Tuesday, August 5, 2014

Full agenda at today's Reserve Bank board meeting; key focus on changed language in Glenn Stevens' post-decision statement

                                                                                Key words from Reserve Bank July statement  source: RBA

Today's meeting of the Reserve Bank board will be anything but a dull affair.

Since August last year when the cash rate was cut to the historic low of 2.5 per cent, RBA watchers have quipped about quick decisions and an early lunch.

But on this first Tuesday of the month, it's unlikely that RBA board members will find themselves enjoying a mid-morning stroll down Sydney's Martin's Place.

Listen to my preview from this morning's edition of AM.

While it's close to certain that the cash rate will be held steady, there'll be a full agenda given the improving face of Australia's economy.

Signs of rising inflation could put the RBA's inflation hawks on a war footing, given that the headline figure in the most recent quarter was back up to 3 per cent annualised - right at the top of the RBA's target zone of 2 to 3 per cent.

And expectations that the official jobless rate looks set to remain at 6 per cent will have some members thinking the worst might have passed.

We'll know for sure that the Bureau of Statistics reveals the closely-watched result for July on Thursday.

The momentum towards a "glass half full" economy is underscored by positive private data out yesterday on inflation and jobs, capped off by a surprisingly strong 0.6 per cent increase in July retail sales.

However, the elephant in the RBA boardroom this morning remains Sydney's booming property market and rising concerns that a dangerous property bubble is building.

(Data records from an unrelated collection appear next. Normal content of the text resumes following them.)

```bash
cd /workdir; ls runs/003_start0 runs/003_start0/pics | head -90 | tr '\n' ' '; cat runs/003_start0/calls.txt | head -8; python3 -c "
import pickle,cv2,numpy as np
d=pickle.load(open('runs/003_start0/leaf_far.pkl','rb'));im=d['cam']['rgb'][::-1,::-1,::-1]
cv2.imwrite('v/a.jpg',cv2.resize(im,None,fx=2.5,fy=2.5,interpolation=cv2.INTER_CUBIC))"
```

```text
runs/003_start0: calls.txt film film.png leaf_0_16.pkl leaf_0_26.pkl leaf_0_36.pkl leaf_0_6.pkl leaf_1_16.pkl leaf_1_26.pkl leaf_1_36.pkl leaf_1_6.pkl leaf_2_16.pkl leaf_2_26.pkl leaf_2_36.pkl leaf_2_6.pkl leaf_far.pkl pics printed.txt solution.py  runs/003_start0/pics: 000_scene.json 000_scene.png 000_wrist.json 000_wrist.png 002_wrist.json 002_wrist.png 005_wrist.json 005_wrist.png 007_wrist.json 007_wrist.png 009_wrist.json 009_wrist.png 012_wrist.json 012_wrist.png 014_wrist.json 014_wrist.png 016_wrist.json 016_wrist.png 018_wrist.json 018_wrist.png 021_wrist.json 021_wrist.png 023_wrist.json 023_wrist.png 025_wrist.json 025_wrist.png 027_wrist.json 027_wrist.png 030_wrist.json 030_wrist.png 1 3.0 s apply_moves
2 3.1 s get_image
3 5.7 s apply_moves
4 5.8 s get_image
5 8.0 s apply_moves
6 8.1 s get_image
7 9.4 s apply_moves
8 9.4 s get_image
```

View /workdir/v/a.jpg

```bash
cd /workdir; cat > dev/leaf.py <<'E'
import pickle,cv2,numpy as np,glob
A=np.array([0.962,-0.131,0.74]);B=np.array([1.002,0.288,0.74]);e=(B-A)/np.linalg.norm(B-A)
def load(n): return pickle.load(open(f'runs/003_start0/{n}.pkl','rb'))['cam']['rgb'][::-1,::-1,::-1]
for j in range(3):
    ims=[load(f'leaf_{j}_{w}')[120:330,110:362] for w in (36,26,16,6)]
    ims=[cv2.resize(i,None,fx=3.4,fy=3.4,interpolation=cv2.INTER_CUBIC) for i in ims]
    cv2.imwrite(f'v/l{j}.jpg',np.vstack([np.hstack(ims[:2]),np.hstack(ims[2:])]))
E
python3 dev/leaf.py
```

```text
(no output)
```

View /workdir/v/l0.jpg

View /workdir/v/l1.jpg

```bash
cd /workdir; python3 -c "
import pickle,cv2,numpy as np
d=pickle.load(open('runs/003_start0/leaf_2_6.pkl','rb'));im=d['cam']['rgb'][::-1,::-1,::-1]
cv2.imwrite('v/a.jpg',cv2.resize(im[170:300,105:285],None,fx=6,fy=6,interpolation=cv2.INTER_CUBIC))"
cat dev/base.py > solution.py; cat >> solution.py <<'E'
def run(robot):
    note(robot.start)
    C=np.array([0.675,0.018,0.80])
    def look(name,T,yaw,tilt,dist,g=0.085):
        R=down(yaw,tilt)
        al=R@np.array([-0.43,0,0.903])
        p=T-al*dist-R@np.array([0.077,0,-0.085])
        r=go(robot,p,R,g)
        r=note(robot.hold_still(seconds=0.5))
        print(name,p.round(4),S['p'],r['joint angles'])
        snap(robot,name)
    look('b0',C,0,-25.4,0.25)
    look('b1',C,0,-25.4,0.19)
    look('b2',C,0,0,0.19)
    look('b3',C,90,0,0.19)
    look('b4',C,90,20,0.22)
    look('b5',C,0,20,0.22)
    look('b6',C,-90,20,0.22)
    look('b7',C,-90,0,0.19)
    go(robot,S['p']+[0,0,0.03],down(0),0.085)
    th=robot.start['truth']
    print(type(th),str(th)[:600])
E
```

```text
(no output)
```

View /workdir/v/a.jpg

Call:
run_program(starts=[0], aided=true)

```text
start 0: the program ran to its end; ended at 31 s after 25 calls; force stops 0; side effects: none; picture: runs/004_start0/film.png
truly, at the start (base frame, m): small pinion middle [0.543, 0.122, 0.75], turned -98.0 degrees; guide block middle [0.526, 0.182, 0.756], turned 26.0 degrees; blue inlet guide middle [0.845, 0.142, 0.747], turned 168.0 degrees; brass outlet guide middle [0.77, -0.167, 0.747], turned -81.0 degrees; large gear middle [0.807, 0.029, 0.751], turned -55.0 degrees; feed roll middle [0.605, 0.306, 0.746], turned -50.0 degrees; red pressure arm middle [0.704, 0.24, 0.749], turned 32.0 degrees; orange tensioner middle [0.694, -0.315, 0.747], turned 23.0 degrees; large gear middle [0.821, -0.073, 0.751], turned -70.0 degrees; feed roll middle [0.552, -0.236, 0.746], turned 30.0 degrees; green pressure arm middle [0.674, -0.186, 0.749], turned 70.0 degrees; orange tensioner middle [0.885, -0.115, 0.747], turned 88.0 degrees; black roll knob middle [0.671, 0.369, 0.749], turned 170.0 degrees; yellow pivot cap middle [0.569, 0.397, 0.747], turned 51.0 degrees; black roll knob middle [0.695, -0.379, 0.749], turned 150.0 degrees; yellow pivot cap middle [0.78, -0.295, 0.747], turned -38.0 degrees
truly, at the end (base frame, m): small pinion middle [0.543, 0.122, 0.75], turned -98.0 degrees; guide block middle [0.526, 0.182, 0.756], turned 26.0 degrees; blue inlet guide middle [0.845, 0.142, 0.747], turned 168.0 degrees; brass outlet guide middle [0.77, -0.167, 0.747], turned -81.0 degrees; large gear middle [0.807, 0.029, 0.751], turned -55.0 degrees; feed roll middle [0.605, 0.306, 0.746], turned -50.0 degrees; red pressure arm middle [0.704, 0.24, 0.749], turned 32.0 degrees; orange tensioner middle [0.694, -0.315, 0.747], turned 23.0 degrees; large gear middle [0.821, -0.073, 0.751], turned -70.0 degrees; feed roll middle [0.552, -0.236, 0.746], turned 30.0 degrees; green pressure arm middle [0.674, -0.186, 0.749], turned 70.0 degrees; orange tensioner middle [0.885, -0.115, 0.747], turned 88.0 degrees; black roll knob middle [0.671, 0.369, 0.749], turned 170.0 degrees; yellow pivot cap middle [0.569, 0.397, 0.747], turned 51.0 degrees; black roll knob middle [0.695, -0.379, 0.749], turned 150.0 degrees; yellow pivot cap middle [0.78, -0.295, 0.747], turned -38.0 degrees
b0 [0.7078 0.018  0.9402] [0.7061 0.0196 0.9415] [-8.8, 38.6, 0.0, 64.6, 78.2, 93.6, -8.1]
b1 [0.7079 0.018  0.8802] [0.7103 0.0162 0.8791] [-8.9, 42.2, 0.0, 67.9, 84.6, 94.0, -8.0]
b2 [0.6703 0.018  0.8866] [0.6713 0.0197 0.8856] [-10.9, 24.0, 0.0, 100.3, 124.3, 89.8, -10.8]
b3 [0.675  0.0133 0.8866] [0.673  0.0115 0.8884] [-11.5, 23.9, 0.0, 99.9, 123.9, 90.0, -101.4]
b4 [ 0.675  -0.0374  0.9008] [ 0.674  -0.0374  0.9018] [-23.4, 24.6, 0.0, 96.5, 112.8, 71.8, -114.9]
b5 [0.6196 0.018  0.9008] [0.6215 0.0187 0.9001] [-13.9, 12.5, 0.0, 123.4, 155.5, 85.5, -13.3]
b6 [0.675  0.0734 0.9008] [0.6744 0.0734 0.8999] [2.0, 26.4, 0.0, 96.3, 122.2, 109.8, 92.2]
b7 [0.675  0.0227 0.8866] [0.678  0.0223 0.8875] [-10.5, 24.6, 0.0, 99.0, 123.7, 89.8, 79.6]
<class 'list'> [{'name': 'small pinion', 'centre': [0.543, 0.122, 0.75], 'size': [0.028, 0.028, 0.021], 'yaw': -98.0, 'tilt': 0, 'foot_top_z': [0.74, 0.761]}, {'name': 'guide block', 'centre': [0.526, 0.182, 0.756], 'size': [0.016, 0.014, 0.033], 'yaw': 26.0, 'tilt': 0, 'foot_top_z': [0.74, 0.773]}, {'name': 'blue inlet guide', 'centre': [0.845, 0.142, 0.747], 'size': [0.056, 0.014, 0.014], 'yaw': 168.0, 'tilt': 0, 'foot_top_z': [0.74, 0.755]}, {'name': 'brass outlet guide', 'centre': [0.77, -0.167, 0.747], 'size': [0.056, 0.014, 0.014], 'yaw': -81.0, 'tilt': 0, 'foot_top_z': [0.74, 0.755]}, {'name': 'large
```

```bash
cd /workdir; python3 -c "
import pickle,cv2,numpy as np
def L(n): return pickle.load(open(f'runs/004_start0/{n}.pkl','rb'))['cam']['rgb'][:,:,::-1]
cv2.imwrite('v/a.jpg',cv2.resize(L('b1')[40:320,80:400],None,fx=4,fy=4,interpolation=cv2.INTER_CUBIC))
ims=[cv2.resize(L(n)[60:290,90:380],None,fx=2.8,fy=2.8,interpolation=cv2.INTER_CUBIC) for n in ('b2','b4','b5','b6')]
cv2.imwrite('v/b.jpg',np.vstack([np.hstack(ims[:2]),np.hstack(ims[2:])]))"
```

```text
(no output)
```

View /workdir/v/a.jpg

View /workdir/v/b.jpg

So yesterday's warning from former RBA board member Professor Warwick McKibbin might well be resonating this morning - that the cash rate has been kept too low for too long.

Economists and other RBA observers will be scrutinising the statement from governor Glenn Stevens when the outcome is revelealed this afternoon at 2.30 (eastern).

Tea leave readers will be looking for any changed language, subtle or otherwise, that could be seen as a the beginning of the RBA's "softening up" process for an eventual rate rise.

All eyes will be on the key final paragraphs that have led many (including this reporter) to read such statements backwards, aware that the lead can often be buried.

The last statement in July ended with the assuring words for some that "on present indications, the most prudent course is likely to be a period of stability in interest rates."

A removal of that statement, or a subtle rewording, will have market economists on rate rise alert or at the very least debating just when the hard decision will be made.

A shift in language could and force the Australian dollar higher although it is now clear the RBA believes it has used all levers to tame the still bullish currency.

While the Reserve Bank is selective about considering private data, today's meeting coincides with the release of Dun & Bradstreet's business expectations survey which only adds to the optimism.

The survey says nearly half the businesses surveyed are expecting increased activity in the coming months and that the outlook for sales is at its highest level in more than a decade.

So it appears that the initial hostile reception to the Federal Budget appears to be fading with businesses and consumers in a much more positive mood and willing to hire and spend.

The Australian economy remains fragile in some quarters, but a global shock aside, the Reserve Bank has little choice but to start sending the message that the recent period of low rates and cheap money for borrowers is about to end.